One other detail worth noting: classic Western pop continues to hold its ground in Malaysia in a way it doesn’t elsewhere, with songs like One Direction’s “Night Changes” (2014) and Charlie Puth and Selena Gomez’s “We Don’t Talk Anymore” (2016) still appearing in regular rotation. Nostalgia, it seems, travels well.

Singapore is the outlier. It’s the only market in this analysis where K-pop hasn’t declined — holding at around 31 to 33 percent of daily chart share since 2023, a level of entrenchment not seen elsewhere in the region. BTS members Jin, Jimin and Jung Kook and newly-launched group CORTIS continue to hold their ground alongside Western pop staples like Olivia Rodrigo.

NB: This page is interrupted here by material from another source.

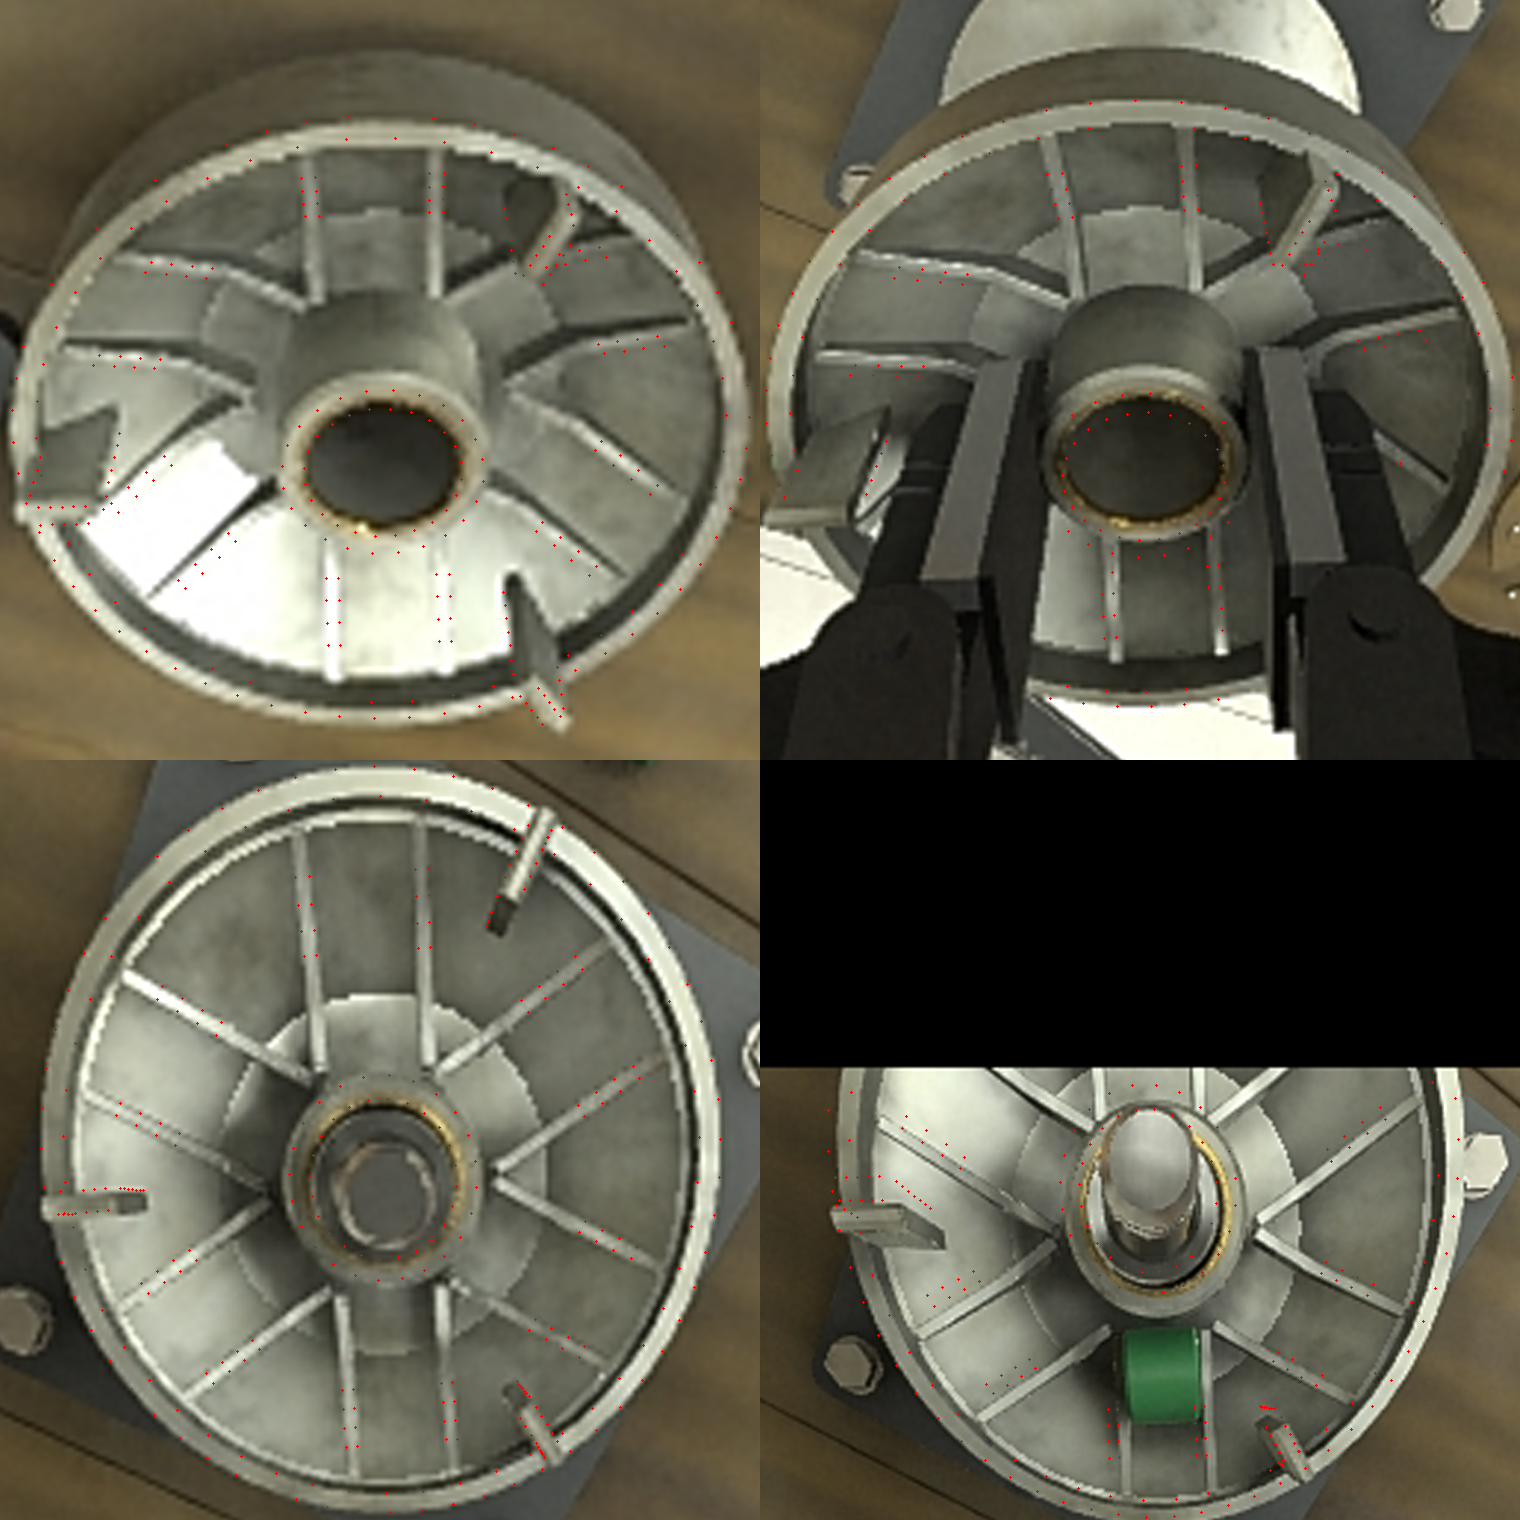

But the more revealing signal lies in Spotify’s viral charts, which track discovery rather than habitual listening. Mandopop — represented by artists like LBI利比 and Silence Wang — currently accounts for 22 percent of Singapore’s viral chart, more than two and a half times its 8.4 percent daily share. That is the largest discovery-to-consumption gap of any genre across all five markets. If that viral energy converts to habitual listening, as it has elsewhere in the region, Mandopop could become a considerably larger force in Singapore within the next few years.

Of the five countries, Indonesia tells the most layered story — not a single surge or a genre swap, but a three-tier ecosystem running in parallel.
The first layer is mainstream Indo Pop: artists like Tulus, Raisa and Mahalini who command the majority of daily chart real estate. The second is the Indonesian indie scene, centered in Bandung and Jakarta — Bernadya, Sal Priadi, Nadhif Basalamah and Hindia, whose songs typically surface on viral charts before graduating to daily rotation. The third is hipdut, driven by Tenxi, Naykilla and Jemsii — the same artists who performed at Bengkel Hall.Each layer has its own discovery-to-consumption pipeline, and they coexist rather than compete.
The overall trajectory has been one of steady acceleration. Local genres held 62 percent of the daily Top 50 in 2023, jumped to 73 percent in 2024 — the year Bernadya and a wave of indie acts broke through simultaneously — and reached 82 percent by early 2026. Tsurezure’s genre-level analysis adds a further dimension. Indo Pop’s daily-to-viral gap is −41.6 percentage points, the largest of any local genre across all five markets: Indonesians aren’t “discovering” Indo Pop anymore. It is simply what they listen to.
In 2025, around Indonesia’s Independence Day on August 17, dangdut‘s share of the daily chart spiked to roughly 12.6 percent, about three times its usual level. No other country in this analysis shows anything comparable. Streaming, it turns out, mirrors the calendar of national identity.
K-pop, meanwhile, has entered what Tsurezure calls bifurcation — a pattern unique to Indonesia. Its daily chart presence has nearly vanished, falling to 1.3 percent, but it still accounts for 11.1 percent of the viral chart. New releases from acts affiliated with HYBE, the Korean conglomerate that grew from BTS’ original label, still spike in the viral rankings; they just no longer convert to sustained daily listening. The fandom’s discovery circuits are intact. What’s broken is the bridge to habitual consumption.